Ta-Ha
طه Ta-HaVersículo (Español)
[20:117] Dije: "¡Oh, Adán! Este [el demonio] es un enemigo para ti y para tu esposa; que no los haga expulsar del Paraíso pues serás un desdichado.
Tafsir de Al-Qurtubi
{Y dijimos: «¡Oh Adán! Ciertamente, este es enemigo tuyo y de tu esposa; que no os expulse, pues, a ambos del Jardín, y entonces padecerás»} (117)
«Y dijimos: “¡Oh Adán! Ciertamente, este es enemigo tuyo y de tu esposa; que no os expulse a ambos”». Es una prohibición,
y su sentido figurado es: no lo aceptéis, pues ello sería causa de vuestra expulsión.
«del Jardín».
«y entonces padecerás»; es decir, tú y tu esposa, porque ambos son uno en la igualdad de la causa.
Y no dijo: “y entonces padeceréis”, porque el sentido es conocido; y Adán —sobre él la paz— es el interpelado y el pretendido. Además, como él era quien se afanaba por ella y quien adquiría para ella, era más propio que se le atribuyera el padecimiento.
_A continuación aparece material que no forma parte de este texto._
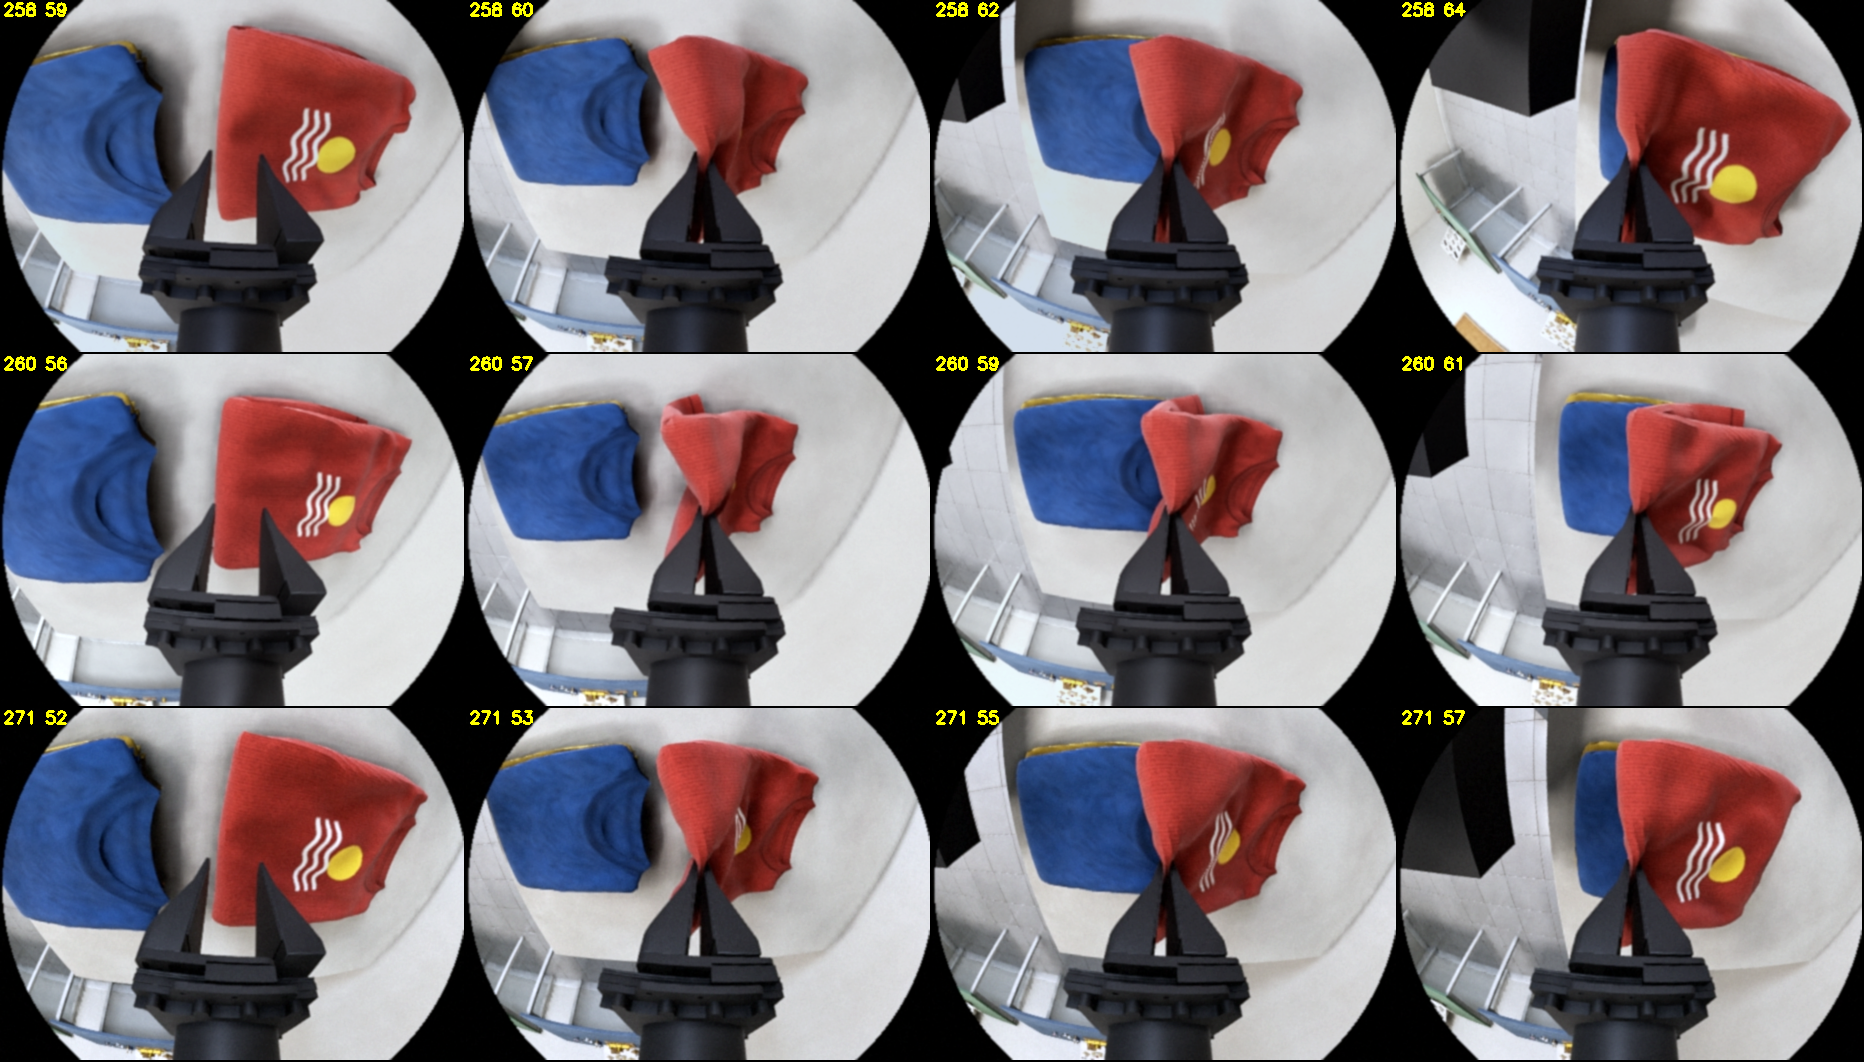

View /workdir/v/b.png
Y se dijo: la expulsión recae sobre ambos, mientras que el padecimiento recae únicamente sobre Adán; y es el padecimiento del cuerpo. ¿Acaso no ves que lo siguió con Su dicho:
«Ciertamente, para ti es que no pasarás hambre en él ni estarás desnudo»,
es decir, en el Jardín,
«y que no padecerás sed en él ni sufrirás el ardor del sol»?
Así le hizo saber que en el Jardín tiene todo eso: vestido, alimento, bebida y morada; y que, si descuidas el mandato y obedeces al enemigo, os expulsará a ambos del Jardín y padecerás fatiga y agotamiento; es decir, pasarás hambre, estarás desnudo, tendrás sed y te alcanzará el sol; porque serás devuelto a la tierra cuando seas expulsado del Jardín.
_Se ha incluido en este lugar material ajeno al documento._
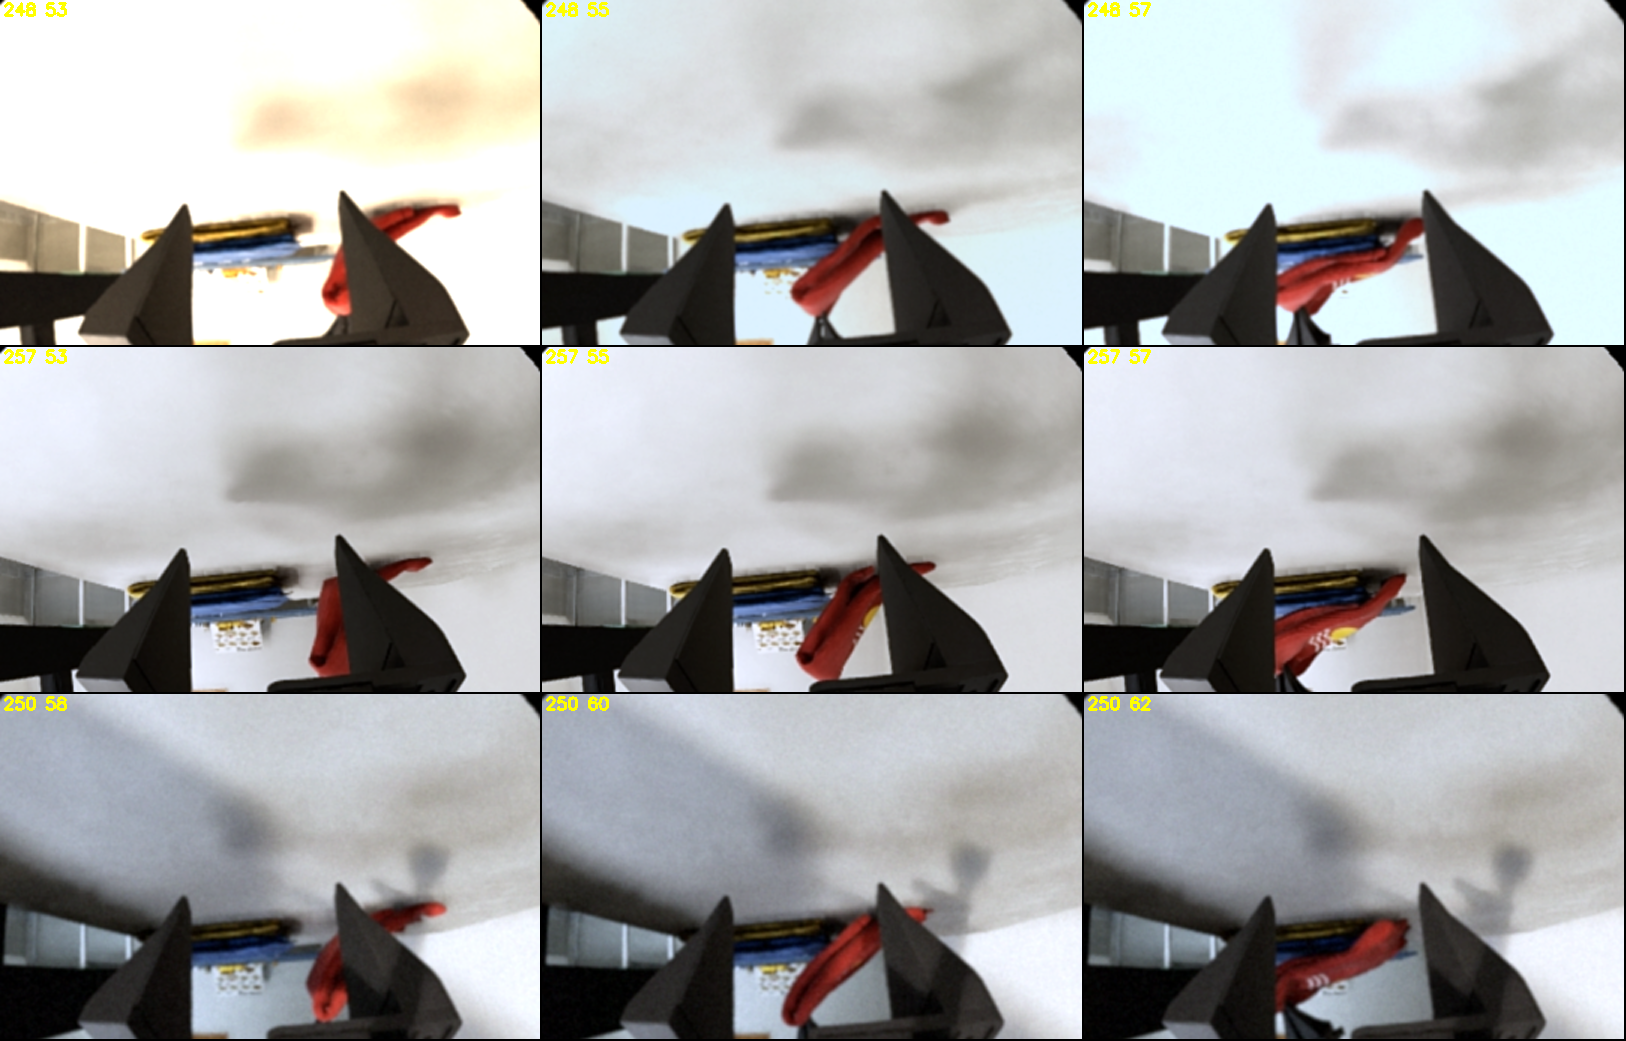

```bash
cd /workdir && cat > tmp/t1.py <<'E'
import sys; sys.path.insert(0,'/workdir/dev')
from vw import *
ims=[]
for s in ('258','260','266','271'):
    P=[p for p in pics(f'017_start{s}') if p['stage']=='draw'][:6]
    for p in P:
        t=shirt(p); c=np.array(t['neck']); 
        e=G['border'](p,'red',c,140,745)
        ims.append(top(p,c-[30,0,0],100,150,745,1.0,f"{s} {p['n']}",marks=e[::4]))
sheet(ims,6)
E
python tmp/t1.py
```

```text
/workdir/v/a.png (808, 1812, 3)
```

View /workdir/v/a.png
Y sólo a él lo particularizó mencionando el padecimiento, y no dijo “y entonces padeceréis ambos”, para enseñarnos que el gasto de la esposa recae sobre el esposo; desde aquel día quedó establecido el gasto de las mujeres a cargo de los esposos. Y como el gasto de Eva recaía sobre Adán, así los gastos de sus hijas recaen sobre los hijos de Adán por derecho del vínculo conyugal.
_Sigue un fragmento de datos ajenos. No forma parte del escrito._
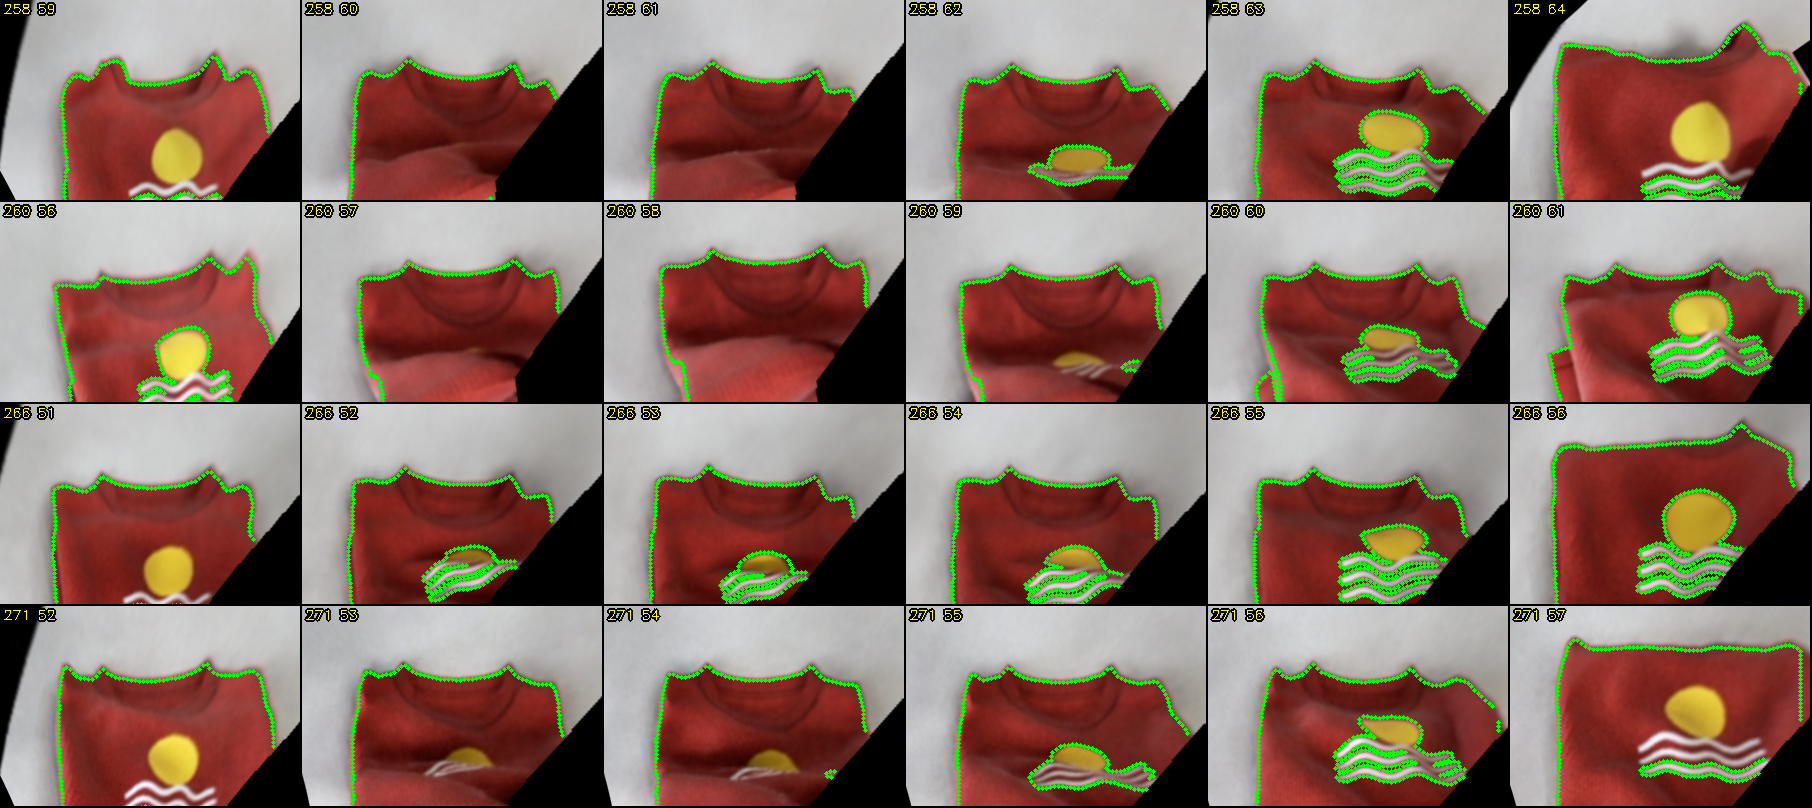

Y nos hizo saber en esta aleya que el sustento que es obligatorio para la mujer a cargo de su esposo son estas cuatro cosas: alimento, bebida, vestido y morada. Si le entrega estas cuatro, queda libre respecto de su manutención; y si añade algo después de ello por generosidad, será recompensado. En cuanto a estas cuatro, no hay escapatoria de ellas, pues con ellas se mantiene la vida.
Al-Hasan dijo: lo que se pretende con Su dicho «y entonces padecerás» es el padecimiento de la vida mundanal: no se ve al hijo de Adán sino esforzándose penosamente. Y al-Farrā’ dijo: es que coma del esfuerzo de sus manos.
Y Sa‘īd ibn Jubayr dijo: se hizo descender para Adán un toro rojo, y con él araba, y se enjugaba el sudor de la frente: ese es su padecimiento del que habló Dios —Bendito y Altísimo—.
Y se dijo: cuando fue hecho descender del Jardín, una de las primeras cosas de su padecimiento fue que Gabriel le hizo descender granos del Jardín y le dijo: “¡Oh Adán! Siembra esto”. Entonces aró y sembró; luego segó, luego trilló, luego aventó, luego molió, luego amasó, luego coció; después se sentó a comer tras el cansancio, y su pan se le rodó de la mano hasta quedar al pie de la montaña; y Adán corrió tras él hasta fatigarse, mientras el sudor le corría por la frente.
Dijo: “¡Oh Adán! Así será tu sustento: con fatiga y padecimiento; y el sustento de tu descendencia después de ti, mientras permanezcáis en la vida mundanal”.